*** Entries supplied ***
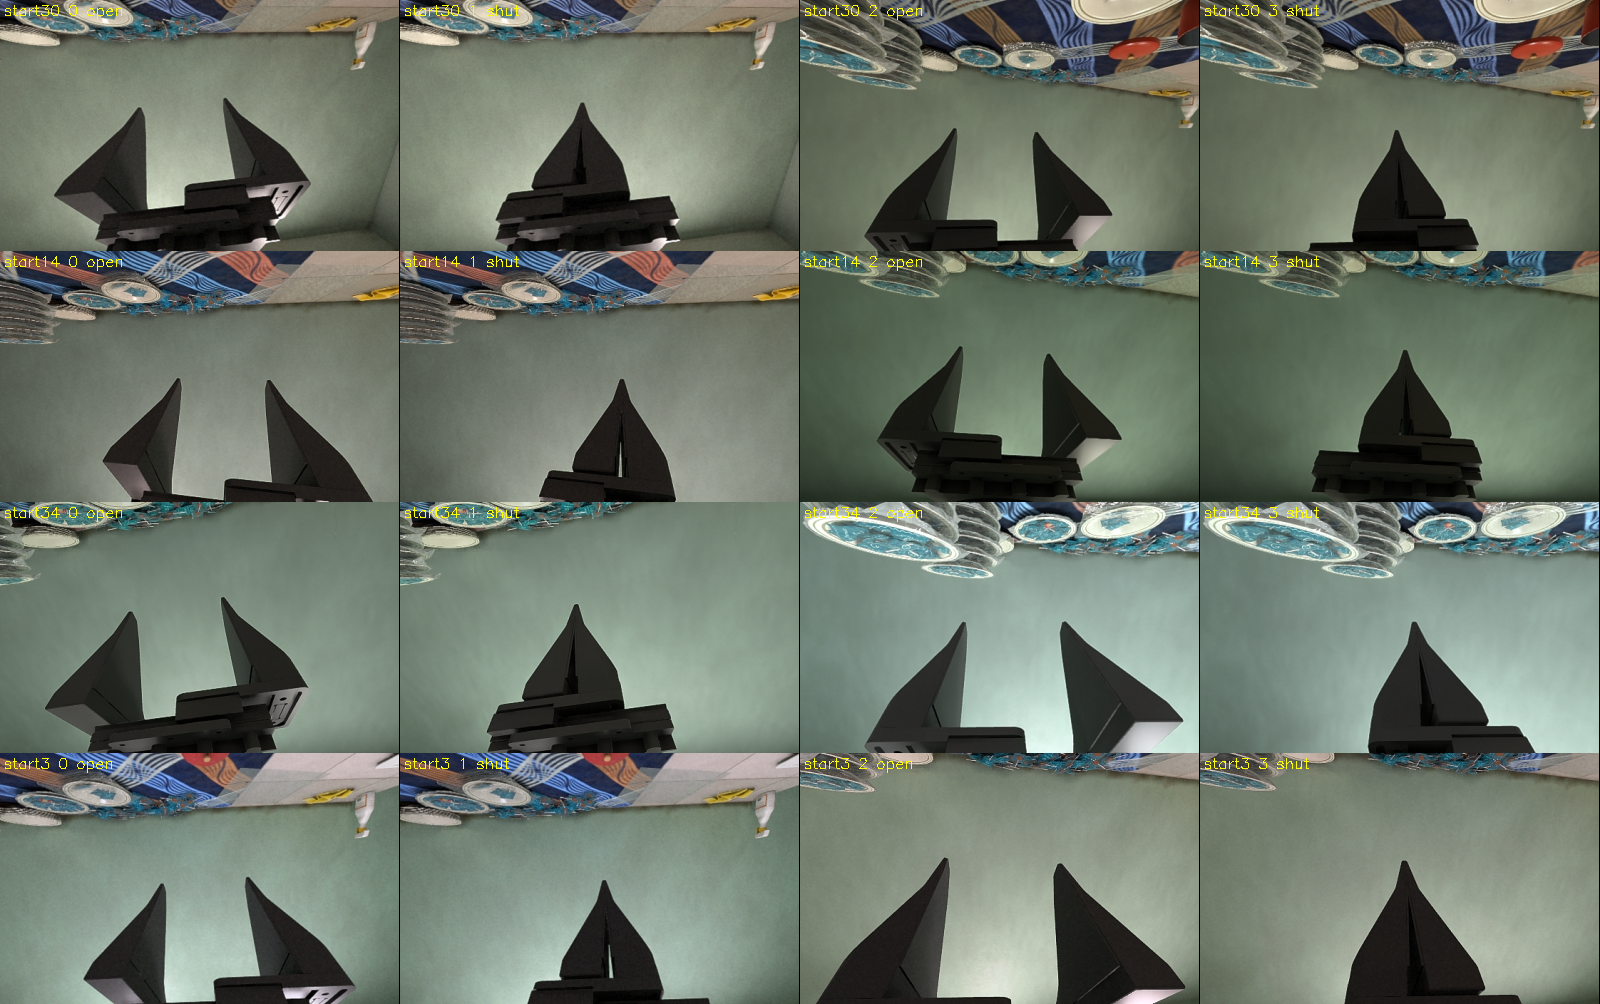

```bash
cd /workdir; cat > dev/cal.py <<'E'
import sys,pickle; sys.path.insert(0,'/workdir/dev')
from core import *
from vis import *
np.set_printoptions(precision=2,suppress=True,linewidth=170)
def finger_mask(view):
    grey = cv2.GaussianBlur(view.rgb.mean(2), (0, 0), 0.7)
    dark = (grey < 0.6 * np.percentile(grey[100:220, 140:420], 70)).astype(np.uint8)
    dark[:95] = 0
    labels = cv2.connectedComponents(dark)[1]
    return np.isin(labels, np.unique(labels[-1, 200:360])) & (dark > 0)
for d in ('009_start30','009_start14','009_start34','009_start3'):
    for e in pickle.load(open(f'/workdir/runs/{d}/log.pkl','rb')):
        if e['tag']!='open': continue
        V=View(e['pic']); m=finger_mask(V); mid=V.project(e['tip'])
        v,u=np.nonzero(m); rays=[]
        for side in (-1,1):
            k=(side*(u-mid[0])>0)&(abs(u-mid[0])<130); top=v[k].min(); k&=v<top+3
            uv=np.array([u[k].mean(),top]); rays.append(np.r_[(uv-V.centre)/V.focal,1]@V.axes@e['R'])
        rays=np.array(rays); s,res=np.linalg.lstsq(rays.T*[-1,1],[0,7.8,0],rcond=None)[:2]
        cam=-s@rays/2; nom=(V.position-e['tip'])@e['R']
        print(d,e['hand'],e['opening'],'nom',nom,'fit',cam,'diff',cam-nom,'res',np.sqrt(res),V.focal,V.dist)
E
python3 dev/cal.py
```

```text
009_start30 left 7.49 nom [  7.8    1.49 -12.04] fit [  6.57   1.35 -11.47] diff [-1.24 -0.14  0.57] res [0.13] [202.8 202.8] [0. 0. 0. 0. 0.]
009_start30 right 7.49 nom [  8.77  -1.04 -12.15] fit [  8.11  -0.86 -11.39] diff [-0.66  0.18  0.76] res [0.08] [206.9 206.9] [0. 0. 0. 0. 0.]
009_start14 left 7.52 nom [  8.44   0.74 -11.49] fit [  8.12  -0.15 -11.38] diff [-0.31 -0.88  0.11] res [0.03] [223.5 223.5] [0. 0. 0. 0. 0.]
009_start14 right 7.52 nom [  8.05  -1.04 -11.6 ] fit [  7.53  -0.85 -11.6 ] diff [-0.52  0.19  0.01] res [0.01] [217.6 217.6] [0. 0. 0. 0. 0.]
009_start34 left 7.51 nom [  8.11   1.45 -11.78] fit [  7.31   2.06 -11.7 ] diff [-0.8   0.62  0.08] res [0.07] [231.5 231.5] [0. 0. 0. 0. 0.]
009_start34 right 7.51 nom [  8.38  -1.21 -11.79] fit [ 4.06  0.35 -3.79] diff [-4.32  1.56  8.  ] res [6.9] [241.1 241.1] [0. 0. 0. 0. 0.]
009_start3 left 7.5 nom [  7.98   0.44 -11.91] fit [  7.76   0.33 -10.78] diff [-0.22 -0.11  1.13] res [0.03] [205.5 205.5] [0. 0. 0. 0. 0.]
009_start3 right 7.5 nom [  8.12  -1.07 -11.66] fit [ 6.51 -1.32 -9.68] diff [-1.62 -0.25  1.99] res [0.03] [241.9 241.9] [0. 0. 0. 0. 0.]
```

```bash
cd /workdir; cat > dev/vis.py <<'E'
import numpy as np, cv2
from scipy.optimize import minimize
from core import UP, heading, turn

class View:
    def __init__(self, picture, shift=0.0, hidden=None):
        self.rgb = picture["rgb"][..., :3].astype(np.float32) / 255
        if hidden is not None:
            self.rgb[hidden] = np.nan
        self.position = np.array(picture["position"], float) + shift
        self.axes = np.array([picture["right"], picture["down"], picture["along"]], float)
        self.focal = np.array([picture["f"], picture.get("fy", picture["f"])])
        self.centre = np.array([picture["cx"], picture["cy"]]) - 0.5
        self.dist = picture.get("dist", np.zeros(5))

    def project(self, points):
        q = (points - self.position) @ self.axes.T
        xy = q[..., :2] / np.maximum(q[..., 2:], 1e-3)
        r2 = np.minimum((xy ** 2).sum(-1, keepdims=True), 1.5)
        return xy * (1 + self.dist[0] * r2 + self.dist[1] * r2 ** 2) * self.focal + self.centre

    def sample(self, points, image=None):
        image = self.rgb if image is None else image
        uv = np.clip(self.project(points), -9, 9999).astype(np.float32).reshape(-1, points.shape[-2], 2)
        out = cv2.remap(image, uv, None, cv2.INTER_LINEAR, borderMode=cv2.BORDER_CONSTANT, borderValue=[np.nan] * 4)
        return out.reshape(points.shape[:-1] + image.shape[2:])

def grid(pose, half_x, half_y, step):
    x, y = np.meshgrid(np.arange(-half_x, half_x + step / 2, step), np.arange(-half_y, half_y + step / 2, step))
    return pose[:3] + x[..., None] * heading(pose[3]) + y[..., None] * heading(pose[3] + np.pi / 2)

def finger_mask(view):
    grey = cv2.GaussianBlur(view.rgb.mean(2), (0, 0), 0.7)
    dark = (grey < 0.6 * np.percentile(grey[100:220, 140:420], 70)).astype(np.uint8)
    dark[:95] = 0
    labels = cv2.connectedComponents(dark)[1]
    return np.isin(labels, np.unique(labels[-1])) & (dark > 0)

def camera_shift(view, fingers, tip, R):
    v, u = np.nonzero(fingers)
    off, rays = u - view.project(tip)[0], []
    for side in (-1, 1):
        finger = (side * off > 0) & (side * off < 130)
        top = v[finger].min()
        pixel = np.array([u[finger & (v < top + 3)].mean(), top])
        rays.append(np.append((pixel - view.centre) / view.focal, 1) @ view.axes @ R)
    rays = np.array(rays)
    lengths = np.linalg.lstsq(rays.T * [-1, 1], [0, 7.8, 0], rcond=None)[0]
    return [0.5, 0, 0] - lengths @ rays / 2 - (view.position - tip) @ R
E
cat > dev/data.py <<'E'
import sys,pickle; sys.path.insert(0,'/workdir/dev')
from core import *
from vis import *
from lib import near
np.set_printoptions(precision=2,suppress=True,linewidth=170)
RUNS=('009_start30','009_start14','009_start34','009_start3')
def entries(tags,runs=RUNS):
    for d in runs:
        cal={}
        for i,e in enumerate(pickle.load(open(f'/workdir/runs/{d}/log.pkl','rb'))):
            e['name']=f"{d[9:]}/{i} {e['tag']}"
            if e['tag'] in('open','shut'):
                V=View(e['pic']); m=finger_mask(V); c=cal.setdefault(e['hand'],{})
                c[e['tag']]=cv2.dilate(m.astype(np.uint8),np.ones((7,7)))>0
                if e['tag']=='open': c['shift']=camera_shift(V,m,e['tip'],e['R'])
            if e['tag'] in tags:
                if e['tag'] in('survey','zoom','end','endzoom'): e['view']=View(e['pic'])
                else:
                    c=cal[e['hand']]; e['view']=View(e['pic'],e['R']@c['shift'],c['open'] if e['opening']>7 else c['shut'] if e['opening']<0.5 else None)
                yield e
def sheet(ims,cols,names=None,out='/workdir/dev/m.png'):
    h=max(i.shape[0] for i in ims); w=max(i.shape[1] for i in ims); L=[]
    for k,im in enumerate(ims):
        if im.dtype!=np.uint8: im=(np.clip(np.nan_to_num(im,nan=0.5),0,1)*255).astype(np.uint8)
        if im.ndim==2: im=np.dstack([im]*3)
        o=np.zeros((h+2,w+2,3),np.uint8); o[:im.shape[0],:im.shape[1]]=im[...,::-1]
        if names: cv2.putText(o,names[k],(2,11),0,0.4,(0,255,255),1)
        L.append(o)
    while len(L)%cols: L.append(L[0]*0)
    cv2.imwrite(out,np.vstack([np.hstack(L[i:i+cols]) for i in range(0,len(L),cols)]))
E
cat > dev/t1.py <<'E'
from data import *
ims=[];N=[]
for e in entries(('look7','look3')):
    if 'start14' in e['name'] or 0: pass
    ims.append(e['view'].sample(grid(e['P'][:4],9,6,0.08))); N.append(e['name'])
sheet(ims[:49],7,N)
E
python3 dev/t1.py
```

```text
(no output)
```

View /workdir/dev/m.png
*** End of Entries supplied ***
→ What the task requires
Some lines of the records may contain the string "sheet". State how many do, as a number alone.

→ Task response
2